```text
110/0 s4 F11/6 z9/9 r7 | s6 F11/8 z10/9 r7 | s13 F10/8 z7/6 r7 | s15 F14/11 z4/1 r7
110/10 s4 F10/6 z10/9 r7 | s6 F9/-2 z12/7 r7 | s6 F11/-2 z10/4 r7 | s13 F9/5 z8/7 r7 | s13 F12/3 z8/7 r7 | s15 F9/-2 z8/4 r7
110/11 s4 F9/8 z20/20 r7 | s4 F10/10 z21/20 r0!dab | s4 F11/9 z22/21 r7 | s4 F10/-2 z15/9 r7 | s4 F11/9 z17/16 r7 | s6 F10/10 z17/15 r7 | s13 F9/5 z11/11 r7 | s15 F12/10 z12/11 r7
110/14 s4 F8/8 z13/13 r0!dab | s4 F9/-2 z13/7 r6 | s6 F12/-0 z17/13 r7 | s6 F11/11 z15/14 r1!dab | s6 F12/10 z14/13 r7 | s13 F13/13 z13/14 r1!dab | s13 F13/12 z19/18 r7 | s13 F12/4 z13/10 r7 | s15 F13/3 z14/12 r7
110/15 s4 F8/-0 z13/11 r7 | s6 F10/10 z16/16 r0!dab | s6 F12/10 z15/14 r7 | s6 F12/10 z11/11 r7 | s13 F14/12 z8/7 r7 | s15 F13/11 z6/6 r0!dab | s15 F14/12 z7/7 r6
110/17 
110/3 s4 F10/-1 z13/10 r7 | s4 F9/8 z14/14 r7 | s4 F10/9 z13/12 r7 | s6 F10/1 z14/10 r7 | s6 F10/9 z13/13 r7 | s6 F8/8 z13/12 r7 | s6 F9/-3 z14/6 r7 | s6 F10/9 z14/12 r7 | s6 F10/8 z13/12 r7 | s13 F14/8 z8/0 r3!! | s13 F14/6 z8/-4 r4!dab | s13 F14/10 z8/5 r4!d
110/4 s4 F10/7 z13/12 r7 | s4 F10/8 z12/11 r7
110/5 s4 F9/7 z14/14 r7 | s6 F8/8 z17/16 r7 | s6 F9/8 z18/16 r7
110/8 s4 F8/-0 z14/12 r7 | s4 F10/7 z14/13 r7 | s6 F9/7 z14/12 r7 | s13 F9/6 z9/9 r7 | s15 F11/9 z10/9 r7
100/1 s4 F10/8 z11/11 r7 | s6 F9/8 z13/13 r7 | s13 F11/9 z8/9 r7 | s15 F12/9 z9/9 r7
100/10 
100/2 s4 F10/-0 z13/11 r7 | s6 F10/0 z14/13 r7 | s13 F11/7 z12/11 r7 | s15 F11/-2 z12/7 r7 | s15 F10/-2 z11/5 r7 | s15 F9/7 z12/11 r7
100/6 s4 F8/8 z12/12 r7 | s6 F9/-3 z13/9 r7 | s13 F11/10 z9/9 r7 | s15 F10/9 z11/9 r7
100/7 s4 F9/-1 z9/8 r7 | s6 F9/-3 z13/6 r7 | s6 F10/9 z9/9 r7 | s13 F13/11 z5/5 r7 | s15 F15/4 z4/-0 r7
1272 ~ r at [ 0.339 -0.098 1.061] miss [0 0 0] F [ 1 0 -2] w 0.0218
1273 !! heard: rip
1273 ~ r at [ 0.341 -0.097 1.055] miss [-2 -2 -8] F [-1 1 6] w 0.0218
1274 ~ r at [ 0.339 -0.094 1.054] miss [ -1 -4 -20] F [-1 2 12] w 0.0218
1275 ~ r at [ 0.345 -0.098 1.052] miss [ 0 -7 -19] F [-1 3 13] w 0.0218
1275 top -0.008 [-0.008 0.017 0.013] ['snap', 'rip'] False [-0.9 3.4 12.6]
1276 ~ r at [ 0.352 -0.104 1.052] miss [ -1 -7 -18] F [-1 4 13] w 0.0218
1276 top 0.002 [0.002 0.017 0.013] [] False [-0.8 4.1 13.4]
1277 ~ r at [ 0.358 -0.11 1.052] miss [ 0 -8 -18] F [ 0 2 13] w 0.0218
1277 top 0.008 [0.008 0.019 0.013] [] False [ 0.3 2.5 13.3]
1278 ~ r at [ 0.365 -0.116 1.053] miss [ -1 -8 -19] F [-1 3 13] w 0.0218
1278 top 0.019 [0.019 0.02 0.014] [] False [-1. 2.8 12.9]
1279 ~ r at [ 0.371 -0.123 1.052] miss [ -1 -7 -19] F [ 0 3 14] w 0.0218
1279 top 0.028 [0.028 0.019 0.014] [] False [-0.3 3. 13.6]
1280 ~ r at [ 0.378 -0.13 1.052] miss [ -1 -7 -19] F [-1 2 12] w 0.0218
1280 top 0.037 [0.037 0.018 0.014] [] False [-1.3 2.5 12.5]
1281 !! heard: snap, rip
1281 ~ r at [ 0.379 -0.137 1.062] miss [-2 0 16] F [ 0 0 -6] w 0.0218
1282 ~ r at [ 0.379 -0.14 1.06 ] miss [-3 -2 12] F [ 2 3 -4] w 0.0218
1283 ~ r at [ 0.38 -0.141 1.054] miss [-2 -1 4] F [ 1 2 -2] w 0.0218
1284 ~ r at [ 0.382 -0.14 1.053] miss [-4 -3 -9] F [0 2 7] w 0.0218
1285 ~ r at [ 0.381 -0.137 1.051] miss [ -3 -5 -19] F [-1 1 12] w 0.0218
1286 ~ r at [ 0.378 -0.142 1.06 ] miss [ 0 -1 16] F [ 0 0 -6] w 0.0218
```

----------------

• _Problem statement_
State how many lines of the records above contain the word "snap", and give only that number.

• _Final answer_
2